The deflector is there to prevent things from entering into the bubble, as the normal transition speeds are in the cruising impulse range, which is between 0.25 and 0.6 C, per various canonical, semi-canonical, and extended universe sources. The ship is moving within that bubble, and the bubble being moved to keep up, so materials in front of the ship can get pulled in, and become a hazard due to their and the ship's residual n-space momentum.

We see this effect in part in The Motion Picture - the wormhole effect when the asteroid isn't deflected, and is about to impact the ship.

A warp ship impacting a non-warp object should produce a lot of distortion, impart a lot of energy, and quite likely, draw a solid object in, potentially quite compressed by the subspace distortion which is the ship's warp field's (invisible) event horizon.

This bubble effect pretty much also explains why the ship can still see the stars to the side... their photons have momentum sideways, and within the bubble, continue on that same vector; a ship in warp should leave a distortion wave behind of displaced photons...

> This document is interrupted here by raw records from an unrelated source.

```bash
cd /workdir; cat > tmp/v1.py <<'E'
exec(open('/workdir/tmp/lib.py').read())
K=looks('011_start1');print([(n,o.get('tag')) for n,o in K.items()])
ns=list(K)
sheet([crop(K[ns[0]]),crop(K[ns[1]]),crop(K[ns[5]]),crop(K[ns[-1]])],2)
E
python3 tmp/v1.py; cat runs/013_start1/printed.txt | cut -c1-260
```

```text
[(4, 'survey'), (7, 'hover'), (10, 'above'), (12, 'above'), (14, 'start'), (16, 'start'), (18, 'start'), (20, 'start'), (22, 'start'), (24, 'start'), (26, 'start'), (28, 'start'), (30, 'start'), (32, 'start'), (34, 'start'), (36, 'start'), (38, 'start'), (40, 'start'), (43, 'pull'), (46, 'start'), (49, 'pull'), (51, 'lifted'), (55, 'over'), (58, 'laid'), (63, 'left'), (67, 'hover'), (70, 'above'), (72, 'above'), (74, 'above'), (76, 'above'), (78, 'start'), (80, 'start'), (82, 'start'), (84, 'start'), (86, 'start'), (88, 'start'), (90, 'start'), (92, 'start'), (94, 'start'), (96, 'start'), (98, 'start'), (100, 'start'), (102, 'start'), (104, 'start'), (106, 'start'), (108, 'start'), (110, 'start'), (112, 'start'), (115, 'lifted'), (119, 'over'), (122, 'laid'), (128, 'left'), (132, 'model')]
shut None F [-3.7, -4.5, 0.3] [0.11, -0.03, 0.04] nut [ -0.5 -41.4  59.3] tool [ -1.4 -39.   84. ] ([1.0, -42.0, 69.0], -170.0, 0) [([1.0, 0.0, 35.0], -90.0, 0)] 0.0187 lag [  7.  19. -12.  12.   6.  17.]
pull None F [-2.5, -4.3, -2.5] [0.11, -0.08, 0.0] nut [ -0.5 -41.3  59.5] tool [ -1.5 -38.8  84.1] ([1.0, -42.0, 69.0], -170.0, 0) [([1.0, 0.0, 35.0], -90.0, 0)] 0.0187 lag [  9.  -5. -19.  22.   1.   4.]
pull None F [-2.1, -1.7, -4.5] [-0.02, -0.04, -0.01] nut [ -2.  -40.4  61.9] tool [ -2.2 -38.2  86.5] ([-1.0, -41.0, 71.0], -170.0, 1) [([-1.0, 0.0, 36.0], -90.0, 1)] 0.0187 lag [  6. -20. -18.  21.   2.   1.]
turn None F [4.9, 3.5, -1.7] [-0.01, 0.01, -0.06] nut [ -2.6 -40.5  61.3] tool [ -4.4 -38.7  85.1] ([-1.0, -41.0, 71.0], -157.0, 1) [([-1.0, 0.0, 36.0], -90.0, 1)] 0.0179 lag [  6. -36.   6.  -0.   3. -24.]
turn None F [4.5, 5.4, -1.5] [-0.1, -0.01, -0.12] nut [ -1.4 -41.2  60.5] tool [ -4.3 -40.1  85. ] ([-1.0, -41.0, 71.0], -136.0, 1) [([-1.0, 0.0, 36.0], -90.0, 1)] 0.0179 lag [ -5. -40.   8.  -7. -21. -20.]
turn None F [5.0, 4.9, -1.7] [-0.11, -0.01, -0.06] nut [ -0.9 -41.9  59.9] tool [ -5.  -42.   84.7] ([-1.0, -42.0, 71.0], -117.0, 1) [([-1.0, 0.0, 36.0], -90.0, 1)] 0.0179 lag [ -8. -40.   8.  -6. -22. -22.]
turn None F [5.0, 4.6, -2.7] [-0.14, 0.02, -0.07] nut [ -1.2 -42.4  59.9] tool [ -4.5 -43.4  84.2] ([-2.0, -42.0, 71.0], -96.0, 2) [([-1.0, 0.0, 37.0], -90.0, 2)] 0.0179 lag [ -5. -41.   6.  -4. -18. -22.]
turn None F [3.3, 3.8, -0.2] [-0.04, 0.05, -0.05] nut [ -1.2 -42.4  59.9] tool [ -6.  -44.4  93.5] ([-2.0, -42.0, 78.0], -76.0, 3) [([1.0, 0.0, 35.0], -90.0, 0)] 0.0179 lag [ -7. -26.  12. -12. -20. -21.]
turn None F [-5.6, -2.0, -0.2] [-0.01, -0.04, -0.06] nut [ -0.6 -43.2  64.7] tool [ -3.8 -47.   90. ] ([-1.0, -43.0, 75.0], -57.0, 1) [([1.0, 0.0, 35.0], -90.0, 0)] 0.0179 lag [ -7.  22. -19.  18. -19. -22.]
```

In any case, assuming no warp field interactions, two ships impacting would invariably impact based upon their pre-engagement vectors and energies - still plenty sufficient to total the two ships, as we see with the USS Bozeman... until the Enterprise snaps out of the temporal anomaly by NOT entering the time rift, it repeatedly loops and the impact at low impulse is sufficient to destroy both the Bozeman (a miranda class) and the Enterprise D.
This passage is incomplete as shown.